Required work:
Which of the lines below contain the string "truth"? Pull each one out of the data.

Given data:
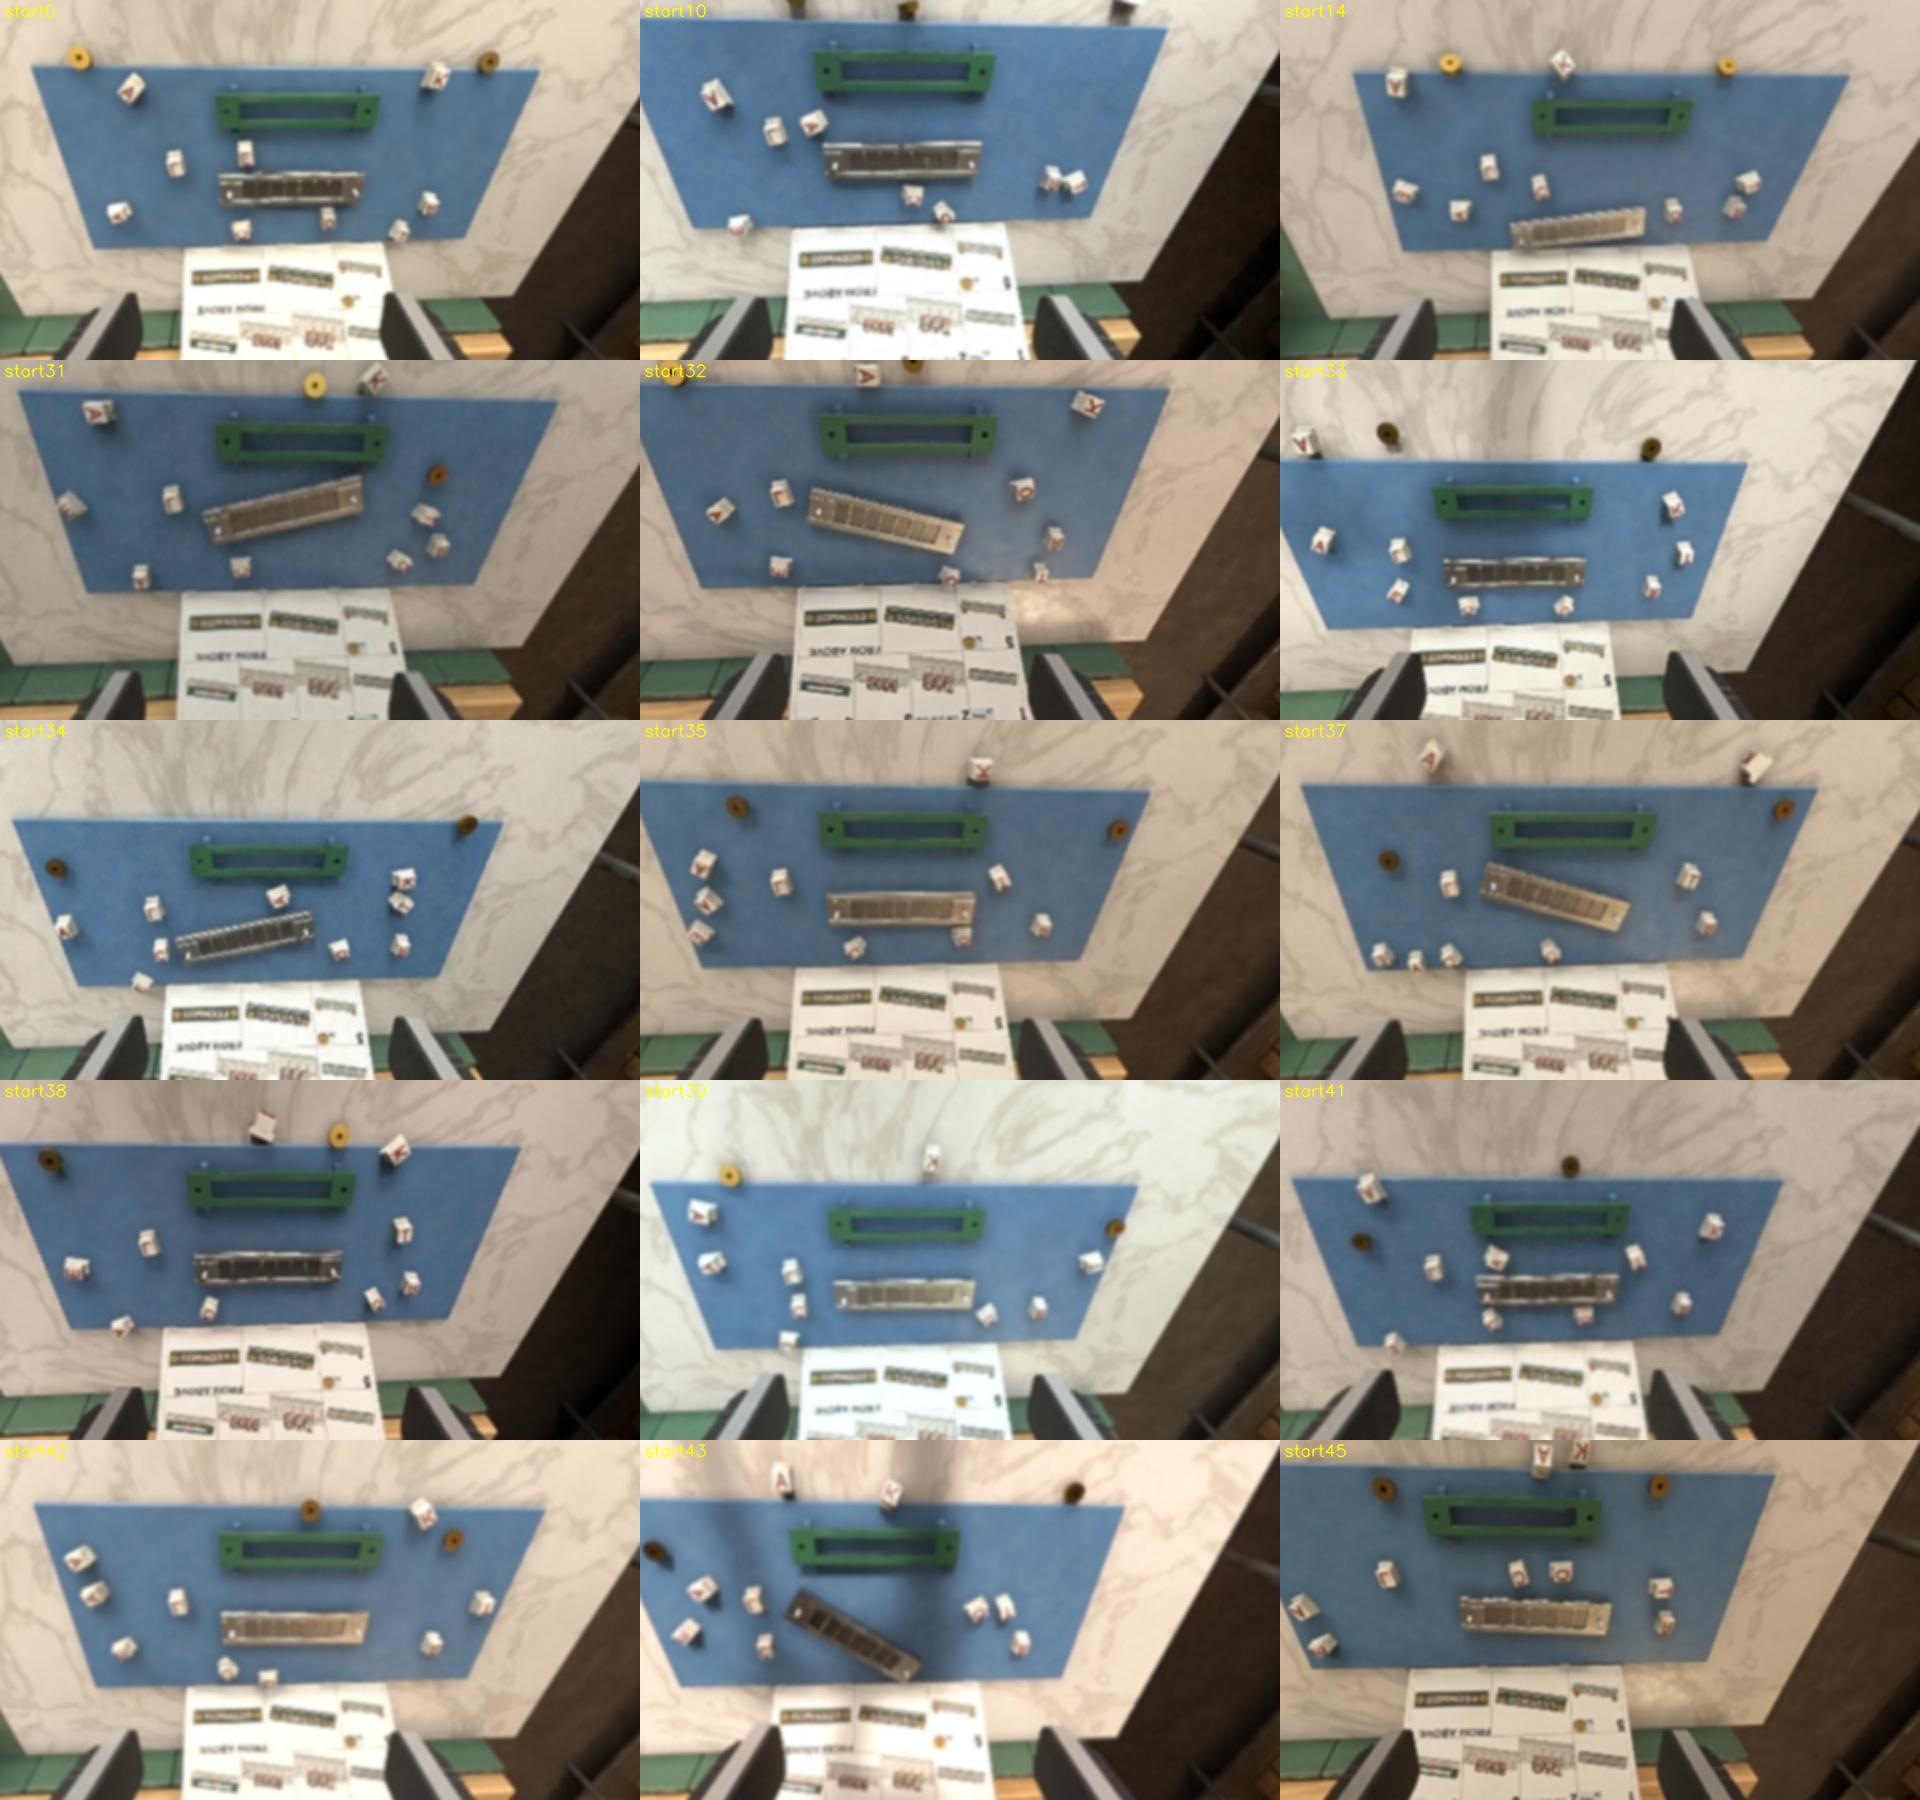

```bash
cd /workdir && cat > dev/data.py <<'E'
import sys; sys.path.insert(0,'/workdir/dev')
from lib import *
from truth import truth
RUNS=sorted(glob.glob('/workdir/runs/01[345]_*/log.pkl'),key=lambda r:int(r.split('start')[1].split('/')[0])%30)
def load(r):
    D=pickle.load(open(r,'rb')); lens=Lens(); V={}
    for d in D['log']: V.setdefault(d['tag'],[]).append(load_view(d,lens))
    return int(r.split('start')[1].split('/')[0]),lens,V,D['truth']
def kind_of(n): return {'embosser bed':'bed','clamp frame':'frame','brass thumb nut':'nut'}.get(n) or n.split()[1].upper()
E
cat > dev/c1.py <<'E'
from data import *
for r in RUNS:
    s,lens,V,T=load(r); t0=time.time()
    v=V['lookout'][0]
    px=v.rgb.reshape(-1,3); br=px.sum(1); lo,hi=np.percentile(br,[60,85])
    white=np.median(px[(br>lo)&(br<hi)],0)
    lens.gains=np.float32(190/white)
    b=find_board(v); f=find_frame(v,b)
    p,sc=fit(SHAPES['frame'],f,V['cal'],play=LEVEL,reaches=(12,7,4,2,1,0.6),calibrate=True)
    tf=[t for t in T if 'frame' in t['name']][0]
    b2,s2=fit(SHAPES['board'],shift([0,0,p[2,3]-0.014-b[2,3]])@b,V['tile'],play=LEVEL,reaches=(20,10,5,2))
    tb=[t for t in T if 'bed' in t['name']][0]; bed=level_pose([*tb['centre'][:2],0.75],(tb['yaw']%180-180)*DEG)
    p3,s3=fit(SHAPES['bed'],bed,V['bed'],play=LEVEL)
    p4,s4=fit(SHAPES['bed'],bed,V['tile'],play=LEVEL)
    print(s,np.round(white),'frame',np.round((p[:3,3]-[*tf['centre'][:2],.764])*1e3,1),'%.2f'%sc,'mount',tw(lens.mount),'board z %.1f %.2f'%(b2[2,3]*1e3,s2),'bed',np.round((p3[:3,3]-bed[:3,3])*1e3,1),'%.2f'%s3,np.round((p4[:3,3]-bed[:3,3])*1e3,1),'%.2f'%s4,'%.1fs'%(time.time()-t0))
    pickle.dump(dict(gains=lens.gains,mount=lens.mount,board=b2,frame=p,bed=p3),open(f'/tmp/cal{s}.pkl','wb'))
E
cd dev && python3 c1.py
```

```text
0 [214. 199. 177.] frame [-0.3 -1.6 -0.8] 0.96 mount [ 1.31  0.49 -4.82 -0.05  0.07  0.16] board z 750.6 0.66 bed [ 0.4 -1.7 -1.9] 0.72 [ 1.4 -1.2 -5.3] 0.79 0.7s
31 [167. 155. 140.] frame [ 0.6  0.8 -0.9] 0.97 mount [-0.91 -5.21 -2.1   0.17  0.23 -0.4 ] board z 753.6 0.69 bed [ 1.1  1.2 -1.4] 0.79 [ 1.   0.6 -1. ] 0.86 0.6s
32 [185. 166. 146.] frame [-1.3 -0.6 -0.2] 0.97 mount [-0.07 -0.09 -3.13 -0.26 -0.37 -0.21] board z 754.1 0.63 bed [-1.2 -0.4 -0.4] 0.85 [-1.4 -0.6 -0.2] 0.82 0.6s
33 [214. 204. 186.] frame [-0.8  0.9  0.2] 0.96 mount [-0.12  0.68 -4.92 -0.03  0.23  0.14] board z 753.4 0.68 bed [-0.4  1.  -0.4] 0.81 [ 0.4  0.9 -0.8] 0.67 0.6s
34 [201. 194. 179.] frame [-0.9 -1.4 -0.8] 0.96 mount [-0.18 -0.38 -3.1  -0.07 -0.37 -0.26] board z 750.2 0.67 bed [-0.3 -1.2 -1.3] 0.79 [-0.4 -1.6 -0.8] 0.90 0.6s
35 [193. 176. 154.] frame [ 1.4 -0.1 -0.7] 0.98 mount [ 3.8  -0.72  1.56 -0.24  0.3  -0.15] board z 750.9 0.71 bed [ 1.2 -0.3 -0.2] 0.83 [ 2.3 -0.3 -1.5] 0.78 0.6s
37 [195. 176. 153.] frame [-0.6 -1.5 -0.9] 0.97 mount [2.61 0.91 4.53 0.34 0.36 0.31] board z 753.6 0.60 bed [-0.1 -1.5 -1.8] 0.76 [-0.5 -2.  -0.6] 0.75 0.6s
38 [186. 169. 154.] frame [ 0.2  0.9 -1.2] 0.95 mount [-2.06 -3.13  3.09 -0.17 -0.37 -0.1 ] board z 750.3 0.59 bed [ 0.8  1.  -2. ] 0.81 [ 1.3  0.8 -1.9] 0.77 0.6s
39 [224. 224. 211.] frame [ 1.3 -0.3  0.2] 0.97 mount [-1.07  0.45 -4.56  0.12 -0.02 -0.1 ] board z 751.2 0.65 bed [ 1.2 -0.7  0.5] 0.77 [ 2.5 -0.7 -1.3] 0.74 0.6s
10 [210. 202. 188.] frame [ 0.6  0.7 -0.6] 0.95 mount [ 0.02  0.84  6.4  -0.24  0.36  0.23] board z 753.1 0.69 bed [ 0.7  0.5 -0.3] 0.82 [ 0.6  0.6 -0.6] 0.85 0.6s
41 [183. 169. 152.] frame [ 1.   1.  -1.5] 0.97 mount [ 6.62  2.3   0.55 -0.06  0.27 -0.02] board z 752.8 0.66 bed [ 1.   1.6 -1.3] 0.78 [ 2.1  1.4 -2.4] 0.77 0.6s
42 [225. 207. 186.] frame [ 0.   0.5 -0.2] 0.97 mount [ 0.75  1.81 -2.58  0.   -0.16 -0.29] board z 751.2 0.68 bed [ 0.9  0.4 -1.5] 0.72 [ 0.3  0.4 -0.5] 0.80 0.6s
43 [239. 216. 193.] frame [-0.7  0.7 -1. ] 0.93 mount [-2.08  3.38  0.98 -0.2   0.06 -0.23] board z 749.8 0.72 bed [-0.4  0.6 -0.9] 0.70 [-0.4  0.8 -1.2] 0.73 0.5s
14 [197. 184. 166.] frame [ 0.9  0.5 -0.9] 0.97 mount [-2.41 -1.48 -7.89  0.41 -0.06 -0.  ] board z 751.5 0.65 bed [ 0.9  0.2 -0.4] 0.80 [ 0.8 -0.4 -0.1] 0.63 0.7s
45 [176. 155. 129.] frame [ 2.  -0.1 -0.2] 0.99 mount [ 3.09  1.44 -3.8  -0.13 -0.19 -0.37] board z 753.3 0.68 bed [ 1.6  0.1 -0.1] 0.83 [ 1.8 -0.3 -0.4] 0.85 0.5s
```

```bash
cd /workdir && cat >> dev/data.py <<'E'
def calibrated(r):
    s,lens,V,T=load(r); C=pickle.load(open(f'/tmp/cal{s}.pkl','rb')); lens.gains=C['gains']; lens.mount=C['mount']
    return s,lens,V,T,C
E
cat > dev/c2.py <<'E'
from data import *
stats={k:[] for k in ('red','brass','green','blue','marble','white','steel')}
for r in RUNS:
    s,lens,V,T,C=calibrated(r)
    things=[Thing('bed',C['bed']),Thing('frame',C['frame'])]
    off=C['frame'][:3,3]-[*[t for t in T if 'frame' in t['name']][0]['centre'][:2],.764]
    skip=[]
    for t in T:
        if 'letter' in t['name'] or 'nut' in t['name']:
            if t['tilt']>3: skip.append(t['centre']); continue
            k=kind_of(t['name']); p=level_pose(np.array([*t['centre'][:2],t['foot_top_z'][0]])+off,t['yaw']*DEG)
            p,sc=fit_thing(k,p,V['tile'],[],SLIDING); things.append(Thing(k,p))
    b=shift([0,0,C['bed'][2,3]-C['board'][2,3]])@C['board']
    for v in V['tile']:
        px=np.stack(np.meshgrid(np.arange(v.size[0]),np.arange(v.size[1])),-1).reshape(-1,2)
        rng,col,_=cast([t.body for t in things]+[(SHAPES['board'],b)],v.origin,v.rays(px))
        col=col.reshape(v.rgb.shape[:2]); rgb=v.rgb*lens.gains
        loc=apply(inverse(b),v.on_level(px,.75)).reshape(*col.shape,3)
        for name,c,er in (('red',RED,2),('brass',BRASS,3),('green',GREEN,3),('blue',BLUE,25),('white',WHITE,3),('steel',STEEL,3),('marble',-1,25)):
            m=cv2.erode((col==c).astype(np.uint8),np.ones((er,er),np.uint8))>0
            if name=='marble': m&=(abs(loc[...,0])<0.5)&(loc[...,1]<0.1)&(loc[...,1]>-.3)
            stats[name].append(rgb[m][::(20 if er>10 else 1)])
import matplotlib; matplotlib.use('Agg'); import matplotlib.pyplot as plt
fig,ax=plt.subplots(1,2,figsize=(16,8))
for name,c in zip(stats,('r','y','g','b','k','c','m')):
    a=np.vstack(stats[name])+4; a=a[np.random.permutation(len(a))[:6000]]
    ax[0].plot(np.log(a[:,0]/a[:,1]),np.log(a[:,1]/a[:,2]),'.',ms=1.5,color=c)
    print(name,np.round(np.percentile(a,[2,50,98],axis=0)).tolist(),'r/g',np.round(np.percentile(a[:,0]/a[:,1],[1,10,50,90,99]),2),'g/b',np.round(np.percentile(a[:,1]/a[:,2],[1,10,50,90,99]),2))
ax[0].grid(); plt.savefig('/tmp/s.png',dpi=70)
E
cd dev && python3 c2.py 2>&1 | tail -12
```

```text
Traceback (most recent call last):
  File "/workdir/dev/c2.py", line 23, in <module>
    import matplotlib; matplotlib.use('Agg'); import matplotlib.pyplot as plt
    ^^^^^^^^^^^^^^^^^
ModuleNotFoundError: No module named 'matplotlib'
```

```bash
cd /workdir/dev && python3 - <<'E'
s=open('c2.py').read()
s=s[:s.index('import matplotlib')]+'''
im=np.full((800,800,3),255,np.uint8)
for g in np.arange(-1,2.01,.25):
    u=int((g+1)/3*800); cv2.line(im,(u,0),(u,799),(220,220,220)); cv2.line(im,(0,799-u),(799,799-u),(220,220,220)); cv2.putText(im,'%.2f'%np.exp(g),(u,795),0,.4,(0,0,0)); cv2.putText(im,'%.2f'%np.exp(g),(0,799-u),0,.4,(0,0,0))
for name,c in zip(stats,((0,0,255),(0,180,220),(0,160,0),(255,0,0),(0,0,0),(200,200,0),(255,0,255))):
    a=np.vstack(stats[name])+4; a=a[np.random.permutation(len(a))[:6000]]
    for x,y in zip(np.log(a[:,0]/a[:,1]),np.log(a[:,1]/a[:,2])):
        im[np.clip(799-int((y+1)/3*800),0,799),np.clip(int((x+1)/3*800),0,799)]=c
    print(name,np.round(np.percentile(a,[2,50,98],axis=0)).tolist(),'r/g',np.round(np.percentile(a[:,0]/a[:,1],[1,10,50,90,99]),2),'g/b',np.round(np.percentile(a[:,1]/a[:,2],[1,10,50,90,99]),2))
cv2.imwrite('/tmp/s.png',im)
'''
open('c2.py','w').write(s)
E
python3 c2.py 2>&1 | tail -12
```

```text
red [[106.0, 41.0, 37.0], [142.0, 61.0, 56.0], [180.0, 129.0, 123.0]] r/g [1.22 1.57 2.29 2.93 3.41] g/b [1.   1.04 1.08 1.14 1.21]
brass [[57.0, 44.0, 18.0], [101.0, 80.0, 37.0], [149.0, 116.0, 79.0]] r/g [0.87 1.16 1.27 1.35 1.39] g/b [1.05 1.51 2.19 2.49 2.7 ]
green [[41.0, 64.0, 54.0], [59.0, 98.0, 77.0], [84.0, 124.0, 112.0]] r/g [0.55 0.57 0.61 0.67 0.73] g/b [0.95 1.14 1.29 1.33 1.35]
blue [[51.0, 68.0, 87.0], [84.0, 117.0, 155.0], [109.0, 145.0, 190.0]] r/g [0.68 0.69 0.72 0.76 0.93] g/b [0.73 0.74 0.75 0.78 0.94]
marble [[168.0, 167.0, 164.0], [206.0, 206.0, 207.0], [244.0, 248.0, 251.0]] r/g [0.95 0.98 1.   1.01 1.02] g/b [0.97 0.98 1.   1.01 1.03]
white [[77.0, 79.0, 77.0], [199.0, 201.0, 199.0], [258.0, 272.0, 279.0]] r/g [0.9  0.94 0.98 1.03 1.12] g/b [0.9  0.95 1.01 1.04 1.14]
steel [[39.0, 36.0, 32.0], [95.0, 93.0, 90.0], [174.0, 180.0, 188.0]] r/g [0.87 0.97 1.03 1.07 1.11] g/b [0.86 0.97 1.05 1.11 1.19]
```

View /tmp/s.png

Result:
from truth import truth
    return int(r.split('start')[1].split('/')[0]),lens,V,D['truth']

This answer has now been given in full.